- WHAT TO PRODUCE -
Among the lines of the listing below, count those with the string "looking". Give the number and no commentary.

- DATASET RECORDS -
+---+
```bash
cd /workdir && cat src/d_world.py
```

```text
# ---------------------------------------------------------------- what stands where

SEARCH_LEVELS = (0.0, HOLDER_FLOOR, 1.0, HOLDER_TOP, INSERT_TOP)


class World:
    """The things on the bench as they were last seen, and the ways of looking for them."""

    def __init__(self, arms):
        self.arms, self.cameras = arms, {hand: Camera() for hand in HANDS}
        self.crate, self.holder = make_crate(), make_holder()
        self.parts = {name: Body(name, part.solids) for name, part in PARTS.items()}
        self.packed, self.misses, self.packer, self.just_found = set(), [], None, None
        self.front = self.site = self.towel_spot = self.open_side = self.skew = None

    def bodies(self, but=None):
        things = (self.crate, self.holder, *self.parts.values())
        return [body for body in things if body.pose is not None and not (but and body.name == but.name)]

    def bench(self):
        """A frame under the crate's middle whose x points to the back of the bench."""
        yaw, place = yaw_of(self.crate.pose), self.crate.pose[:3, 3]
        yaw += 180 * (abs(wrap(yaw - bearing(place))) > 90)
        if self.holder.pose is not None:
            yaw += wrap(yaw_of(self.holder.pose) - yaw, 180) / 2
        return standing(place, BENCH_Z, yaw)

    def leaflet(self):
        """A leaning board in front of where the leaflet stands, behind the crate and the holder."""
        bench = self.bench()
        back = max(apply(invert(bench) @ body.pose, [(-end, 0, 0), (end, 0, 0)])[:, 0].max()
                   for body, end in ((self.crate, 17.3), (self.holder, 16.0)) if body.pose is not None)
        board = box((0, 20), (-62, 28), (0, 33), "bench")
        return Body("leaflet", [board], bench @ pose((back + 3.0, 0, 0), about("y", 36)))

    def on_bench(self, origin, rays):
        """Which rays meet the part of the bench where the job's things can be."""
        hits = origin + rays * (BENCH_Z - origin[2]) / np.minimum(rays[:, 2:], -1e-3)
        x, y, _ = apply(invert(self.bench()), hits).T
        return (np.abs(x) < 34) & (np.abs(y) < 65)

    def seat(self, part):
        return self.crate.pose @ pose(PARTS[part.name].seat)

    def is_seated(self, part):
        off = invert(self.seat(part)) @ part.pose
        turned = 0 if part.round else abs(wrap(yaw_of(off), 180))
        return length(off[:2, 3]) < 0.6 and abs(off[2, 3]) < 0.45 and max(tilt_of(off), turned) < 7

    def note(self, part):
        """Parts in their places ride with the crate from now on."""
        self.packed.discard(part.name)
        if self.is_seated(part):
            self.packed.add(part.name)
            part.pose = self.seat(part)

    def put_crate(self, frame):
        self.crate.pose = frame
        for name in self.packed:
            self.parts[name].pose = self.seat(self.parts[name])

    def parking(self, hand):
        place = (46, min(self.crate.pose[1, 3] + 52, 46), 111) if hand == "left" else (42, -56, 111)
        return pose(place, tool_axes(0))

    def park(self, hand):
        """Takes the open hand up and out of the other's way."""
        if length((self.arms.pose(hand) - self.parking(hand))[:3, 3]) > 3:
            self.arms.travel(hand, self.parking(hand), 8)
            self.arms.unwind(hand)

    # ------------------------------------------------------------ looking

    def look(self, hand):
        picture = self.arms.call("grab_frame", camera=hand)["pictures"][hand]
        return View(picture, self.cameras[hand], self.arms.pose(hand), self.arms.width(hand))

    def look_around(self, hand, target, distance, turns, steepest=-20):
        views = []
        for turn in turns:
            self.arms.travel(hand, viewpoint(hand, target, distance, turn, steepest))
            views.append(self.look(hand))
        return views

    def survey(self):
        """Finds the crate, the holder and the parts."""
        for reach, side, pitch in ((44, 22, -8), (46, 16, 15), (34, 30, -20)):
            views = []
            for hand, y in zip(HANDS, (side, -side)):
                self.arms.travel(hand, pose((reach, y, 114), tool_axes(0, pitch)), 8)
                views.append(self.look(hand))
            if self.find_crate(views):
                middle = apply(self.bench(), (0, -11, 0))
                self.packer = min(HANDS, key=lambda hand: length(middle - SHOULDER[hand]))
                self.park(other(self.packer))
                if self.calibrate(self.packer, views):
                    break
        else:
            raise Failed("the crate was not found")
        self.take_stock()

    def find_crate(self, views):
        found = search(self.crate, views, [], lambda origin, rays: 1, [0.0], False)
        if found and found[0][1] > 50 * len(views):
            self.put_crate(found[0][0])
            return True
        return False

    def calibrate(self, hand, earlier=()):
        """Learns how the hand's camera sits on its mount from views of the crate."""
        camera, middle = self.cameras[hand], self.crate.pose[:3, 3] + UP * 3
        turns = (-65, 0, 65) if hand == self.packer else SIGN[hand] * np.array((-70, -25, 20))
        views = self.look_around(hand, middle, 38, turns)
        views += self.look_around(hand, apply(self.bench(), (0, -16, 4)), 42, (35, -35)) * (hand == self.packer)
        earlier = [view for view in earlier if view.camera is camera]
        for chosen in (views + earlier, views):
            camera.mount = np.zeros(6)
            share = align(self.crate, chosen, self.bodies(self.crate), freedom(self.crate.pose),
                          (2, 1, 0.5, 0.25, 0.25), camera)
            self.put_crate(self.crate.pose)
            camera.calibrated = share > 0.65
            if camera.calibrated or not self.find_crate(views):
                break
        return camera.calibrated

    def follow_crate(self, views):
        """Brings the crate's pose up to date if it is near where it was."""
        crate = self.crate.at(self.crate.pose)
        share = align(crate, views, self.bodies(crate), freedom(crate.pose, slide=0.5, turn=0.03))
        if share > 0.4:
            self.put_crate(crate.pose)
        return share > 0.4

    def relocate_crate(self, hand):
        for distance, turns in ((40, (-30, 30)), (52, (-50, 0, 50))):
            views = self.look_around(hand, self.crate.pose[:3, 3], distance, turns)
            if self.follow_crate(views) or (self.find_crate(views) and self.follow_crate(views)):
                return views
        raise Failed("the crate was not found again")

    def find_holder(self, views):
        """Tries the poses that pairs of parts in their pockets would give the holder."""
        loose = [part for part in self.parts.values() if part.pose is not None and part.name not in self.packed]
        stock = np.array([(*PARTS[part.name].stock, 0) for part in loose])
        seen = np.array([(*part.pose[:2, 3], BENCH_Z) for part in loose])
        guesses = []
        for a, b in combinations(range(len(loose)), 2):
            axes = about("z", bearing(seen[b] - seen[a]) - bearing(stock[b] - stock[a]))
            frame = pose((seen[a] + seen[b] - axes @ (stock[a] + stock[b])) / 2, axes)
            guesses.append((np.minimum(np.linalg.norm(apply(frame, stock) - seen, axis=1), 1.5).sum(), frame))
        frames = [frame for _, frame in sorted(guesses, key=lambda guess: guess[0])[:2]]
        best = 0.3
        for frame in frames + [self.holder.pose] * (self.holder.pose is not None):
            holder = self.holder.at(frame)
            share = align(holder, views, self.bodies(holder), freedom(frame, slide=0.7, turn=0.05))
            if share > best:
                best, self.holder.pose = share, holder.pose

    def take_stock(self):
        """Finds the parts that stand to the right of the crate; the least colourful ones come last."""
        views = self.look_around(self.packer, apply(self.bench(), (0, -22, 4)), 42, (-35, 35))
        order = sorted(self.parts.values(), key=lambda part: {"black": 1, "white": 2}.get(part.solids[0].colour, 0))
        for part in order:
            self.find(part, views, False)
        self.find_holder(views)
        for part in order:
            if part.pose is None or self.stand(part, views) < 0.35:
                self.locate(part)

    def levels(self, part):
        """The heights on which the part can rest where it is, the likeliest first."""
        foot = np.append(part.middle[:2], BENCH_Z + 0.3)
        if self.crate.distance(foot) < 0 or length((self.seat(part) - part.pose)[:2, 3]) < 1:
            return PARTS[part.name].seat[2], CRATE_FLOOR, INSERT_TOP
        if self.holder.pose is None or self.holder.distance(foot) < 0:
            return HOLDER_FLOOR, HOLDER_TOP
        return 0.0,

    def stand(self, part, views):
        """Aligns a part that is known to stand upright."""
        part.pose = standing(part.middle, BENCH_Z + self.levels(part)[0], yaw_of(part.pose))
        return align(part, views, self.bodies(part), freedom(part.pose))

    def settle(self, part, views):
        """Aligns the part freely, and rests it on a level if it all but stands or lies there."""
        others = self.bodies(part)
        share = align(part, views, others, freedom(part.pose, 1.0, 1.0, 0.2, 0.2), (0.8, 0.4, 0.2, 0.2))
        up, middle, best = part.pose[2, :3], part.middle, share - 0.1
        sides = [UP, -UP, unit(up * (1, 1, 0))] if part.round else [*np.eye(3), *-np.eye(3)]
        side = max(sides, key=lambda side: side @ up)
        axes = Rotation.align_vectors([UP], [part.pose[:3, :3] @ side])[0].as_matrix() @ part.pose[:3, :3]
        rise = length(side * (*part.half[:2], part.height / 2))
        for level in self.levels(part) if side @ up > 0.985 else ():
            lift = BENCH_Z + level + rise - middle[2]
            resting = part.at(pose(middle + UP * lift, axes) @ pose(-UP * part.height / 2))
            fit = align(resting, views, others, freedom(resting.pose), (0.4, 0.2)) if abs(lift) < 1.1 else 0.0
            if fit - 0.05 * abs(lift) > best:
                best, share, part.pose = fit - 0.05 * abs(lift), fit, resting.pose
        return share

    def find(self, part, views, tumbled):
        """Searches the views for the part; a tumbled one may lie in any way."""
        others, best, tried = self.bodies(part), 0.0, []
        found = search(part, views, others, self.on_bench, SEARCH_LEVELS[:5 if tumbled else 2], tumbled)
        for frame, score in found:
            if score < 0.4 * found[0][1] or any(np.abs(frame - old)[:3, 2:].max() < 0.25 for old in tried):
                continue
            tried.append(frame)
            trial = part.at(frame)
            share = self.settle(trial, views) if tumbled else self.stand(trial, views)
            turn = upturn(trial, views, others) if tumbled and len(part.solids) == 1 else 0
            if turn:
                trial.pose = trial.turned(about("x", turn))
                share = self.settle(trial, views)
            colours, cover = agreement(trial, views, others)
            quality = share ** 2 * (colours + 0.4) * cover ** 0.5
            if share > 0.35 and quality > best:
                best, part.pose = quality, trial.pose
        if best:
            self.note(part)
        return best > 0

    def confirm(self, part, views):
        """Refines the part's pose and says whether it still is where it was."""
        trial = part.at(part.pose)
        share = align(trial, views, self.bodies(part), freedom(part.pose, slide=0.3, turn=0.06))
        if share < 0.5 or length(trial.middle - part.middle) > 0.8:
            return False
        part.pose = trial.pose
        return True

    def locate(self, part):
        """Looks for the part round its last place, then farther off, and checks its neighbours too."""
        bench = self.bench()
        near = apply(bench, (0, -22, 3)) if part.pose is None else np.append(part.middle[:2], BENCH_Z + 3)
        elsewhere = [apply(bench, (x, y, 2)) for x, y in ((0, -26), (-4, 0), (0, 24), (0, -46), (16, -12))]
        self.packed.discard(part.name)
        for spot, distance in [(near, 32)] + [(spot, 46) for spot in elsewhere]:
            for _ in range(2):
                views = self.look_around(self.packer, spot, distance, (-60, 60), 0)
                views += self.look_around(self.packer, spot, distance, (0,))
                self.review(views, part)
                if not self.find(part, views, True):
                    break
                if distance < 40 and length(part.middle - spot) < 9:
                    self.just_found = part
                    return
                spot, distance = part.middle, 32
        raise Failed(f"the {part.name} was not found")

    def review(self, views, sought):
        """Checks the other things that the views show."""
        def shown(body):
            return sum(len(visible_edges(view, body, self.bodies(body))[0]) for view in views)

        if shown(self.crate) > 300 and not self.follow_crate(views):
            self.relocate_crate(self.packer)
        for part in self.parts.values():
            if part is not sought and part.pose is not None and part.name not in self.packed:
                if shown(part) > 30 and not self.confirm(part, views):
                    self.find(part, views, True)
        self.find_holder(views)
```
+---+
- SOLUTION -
2